De nuevo el rey en las tertulias periodísticas y más allá; bueno, el rey emérito, o el viejo, o el anterior, el que abdicó. El escándalo Corina no es extraño o raro en realidad. Se trata de un eslabón más, otra bola móvil del ábaco que se desliza por la barra del pasado más desconocido de Juan Carlos I. Lo único realmente llamativo del presente episodio viene de la mano de quien provoca el incendio político. Se trata del expolicía Villarejo y un curioso en esta salsa avinagrada llamado Villalonga, expresidente de Telefónica. Pero las revelaciones de la sorprendida examante de Juan Carlos, que nos dan a entender que el rey emérito manejó dinero oscuro (comisiones y otras entregas) con testaferros en Suiza, se han convertido en un volcán político en la sociedad del escándalo que está instalada España desde hace años.

Es llamativo que un señor excomisario en la cárcel acusado de una decena larga de delitos (cohecho, revelación de secretos, blanqueo, falsedad documental, organización criminal...) haya provocado tal escándalo para defenderse con el chantaje. Parece decir a quien corresponda: arreglen lo mío o me llevo por delante el templo. Villarejo, un nuevo Sansón.

Unos, digamos que personas o instituciones tan representativas como Alfonso Guerra, el PP y hasta la Presidencia del Gobierno, defienden que nadie puede echar pulsos al Estado zarandeando de esta manera la monarquía. Y otros, Podemos, la extrema derecha y, yendo por derecho: miles de ciudadanos asqueados por tanta corrupción, ven a la Casa Real culpable. Y apuntan la salida del referéndum: monarquía o república.

La verdad es que la monarquía restablecida por Franco y luego refrendada democráticamente por la Constitución del 78, nunca estuvo del todo segura.
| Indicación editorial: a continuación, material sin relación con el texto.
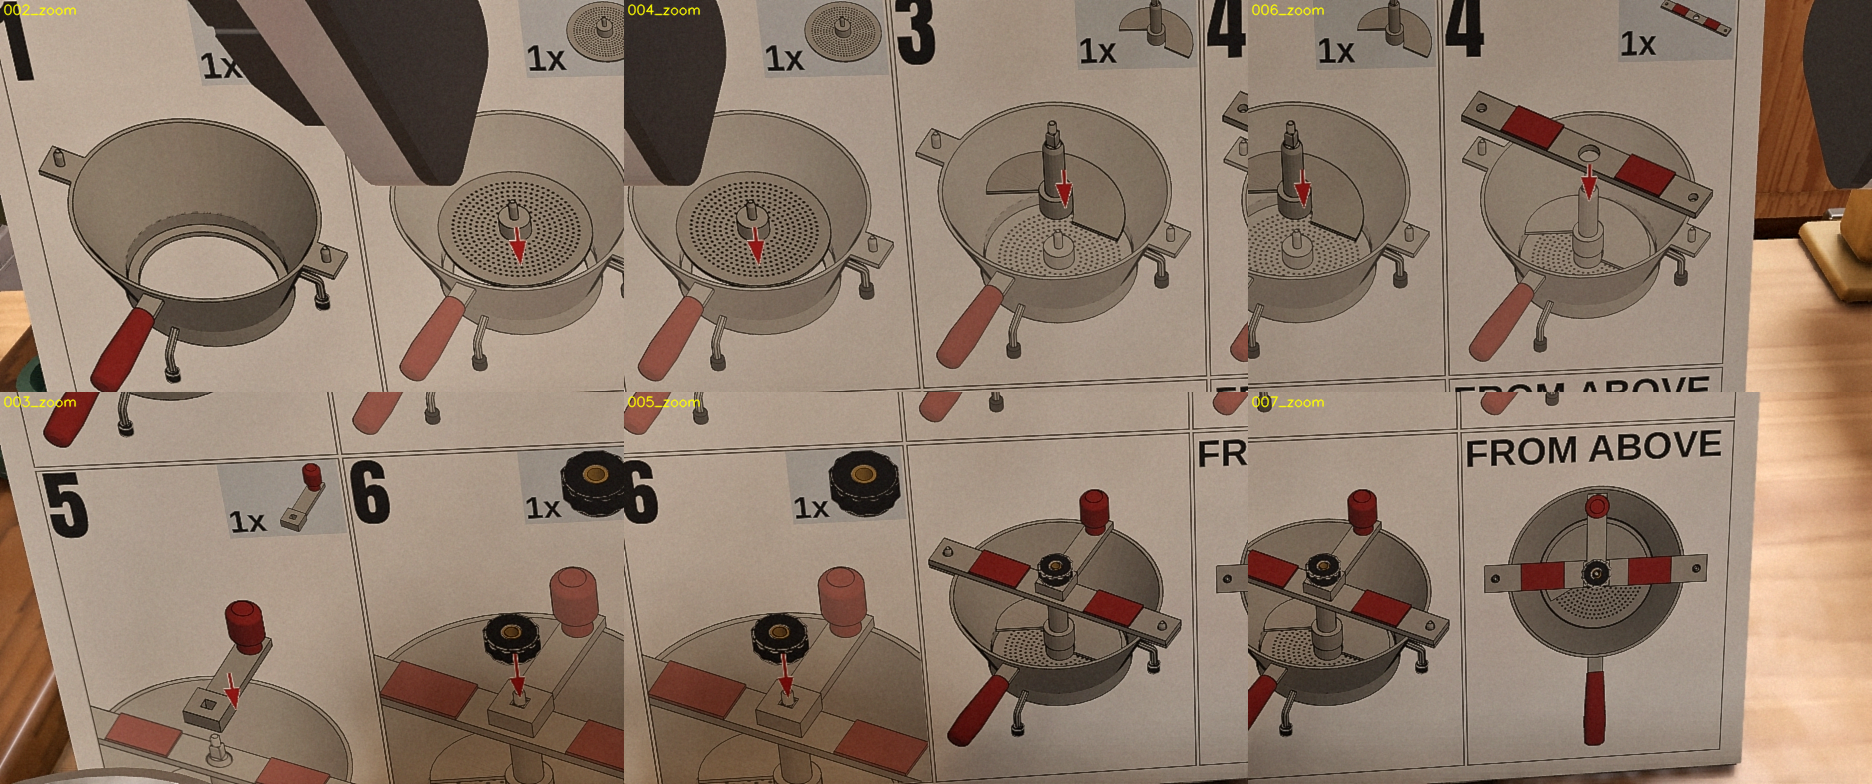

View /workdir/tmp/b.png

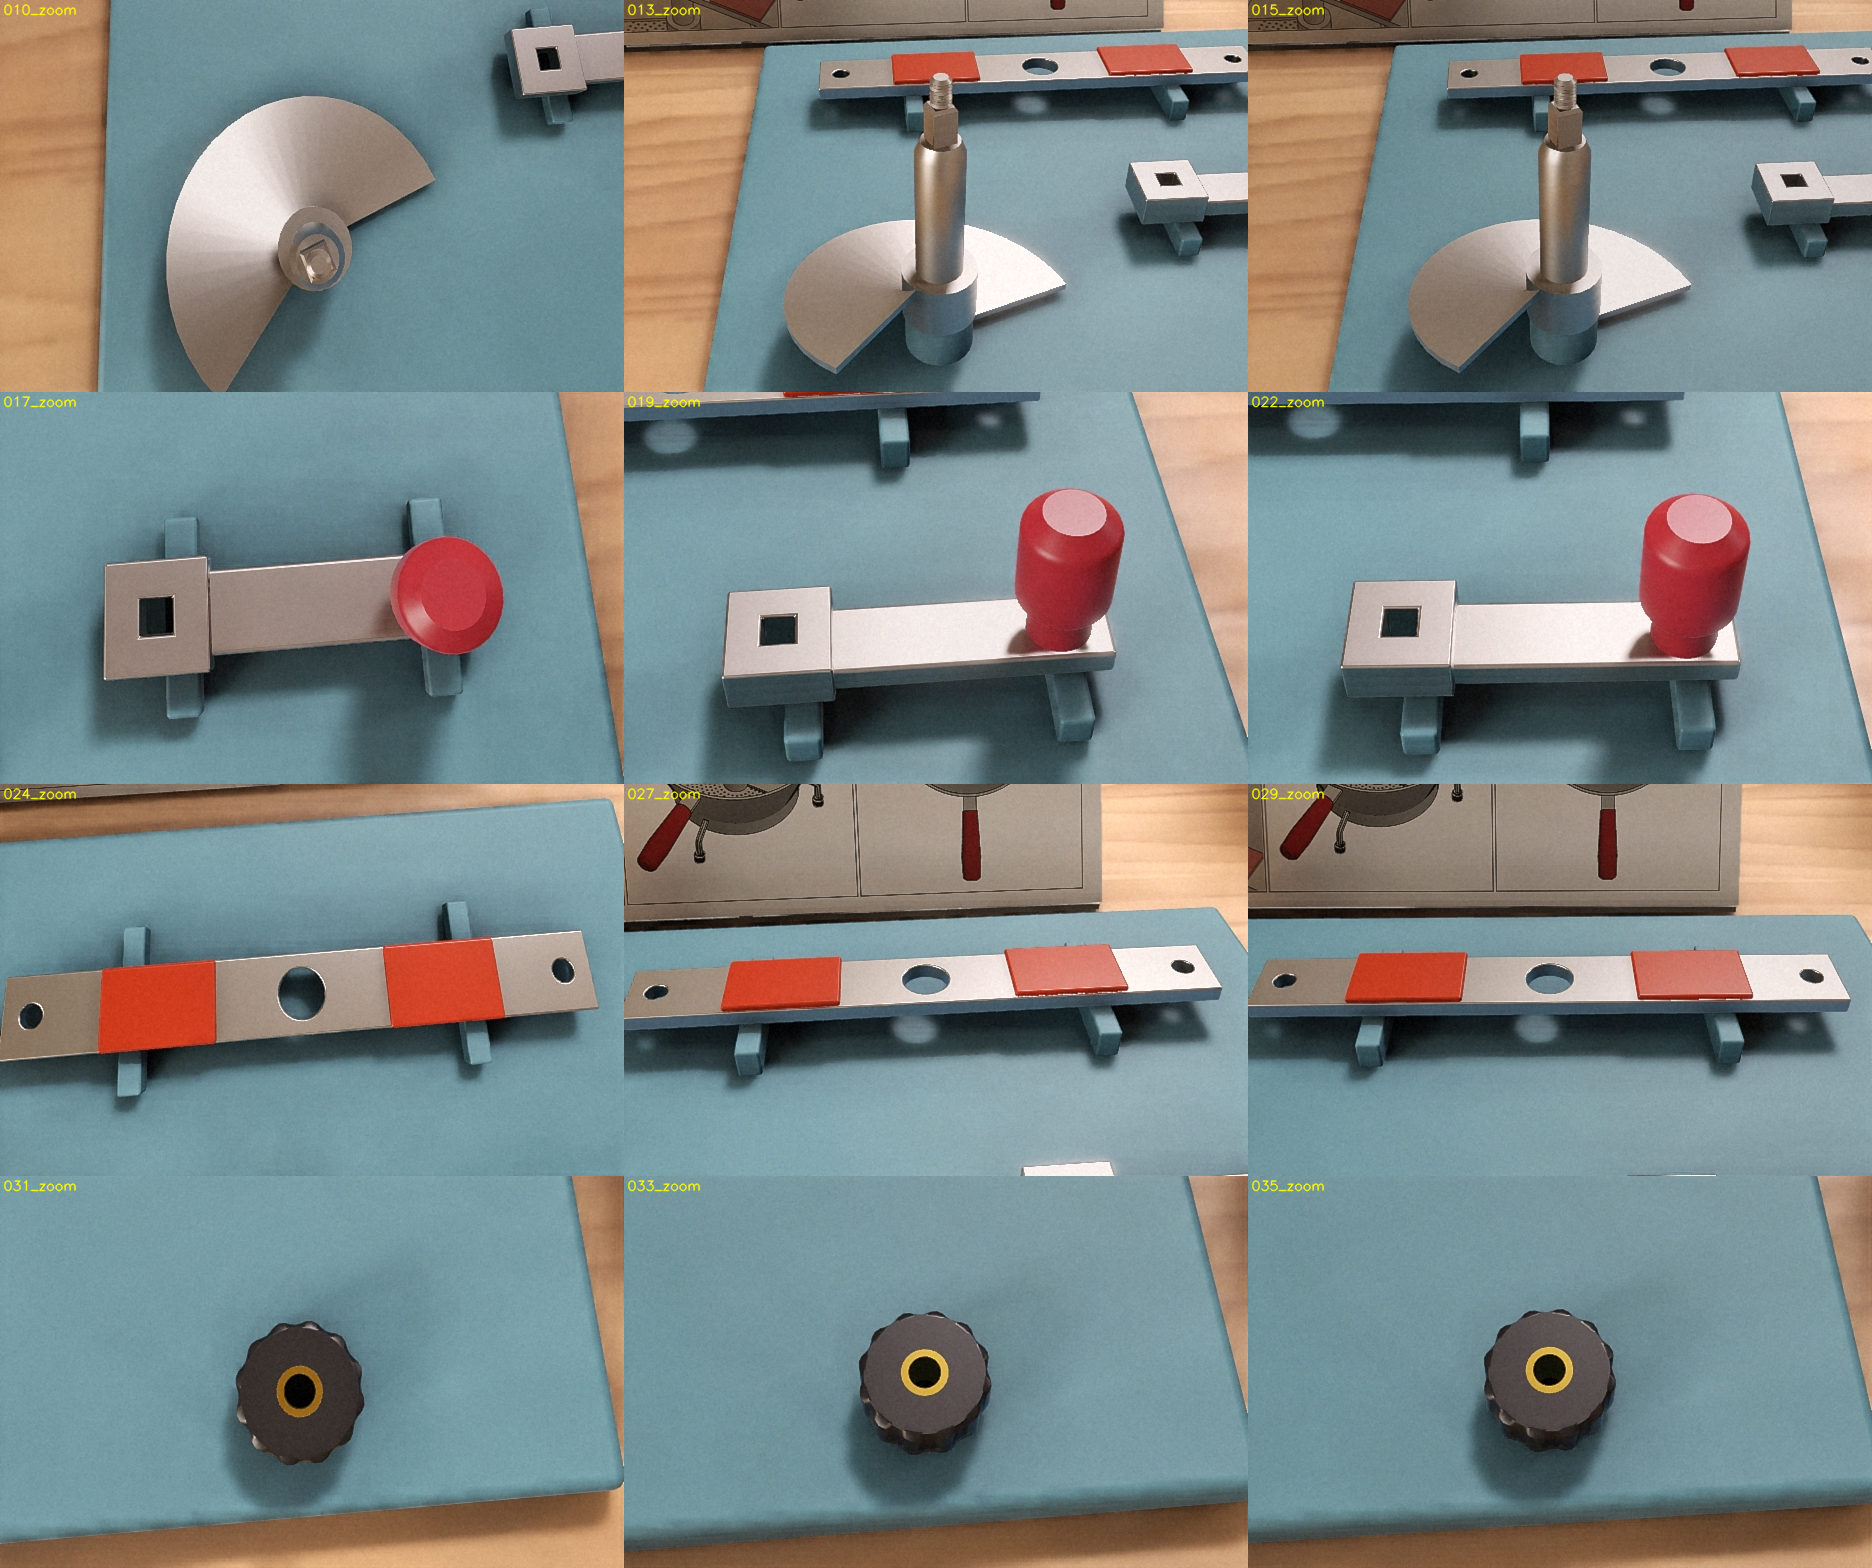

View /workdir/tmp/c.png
A excepción de los socialistas y la gran mayoría la gente sencilla que la apoyan (¿continúan?) sin fisuras, el resto siempre tuvo dudas y no abandonó las cavilaciones.

Pero es en los últimos años que culminan con la abdicación de don Juan Carlos y luego el discreto caminar de Felipe VI, cuando se viene tratando a la figura del rey con aspereza y airado rechazo en no pocas ocasiones. Primero fue Podemos; luego el nacionalismo separatista, y ahora la sombra turbia de un pasado de don Juan Carlos hace que se profundice en la misma herida.

¿Qué hacer? Lo cierto es que cada año que pasa crecen las dudas ciudadanas sobre las bondades de la Corona, y el nuevo rey tiene escaso margen de maniobra para salir de la calle bien estrecha donde lo situó lo la Constitución, mientras el nuevo tiempo político no deja de hostigarle. Además, hace tan solo unas semanas que el Congreso de los Diputados echó a un presidente del Gobierno que no supo desprenderse del alud de corrupción que inunda su partido.

¿Por qué no investigar también al rey emérito? Seguro que existen, además del gravísimo problema institucional y de estabilidad de política que tal acto conllevaría, grandes escollos jurídicos. Aunque la tarea más difícil, acaso imposible de llevar a cabo con éxito, seria desligar la presunta acción delictiva de don Juan Carlos de la figura de su hijo el rey, que nada hizo, y sobre todo de la institución que encarna: la Jefatura del Estado en forma de monarquía.

Es poco probable que Hacienda, quizás de oficio, y la Audiencia Nacional se desentiendan del caso.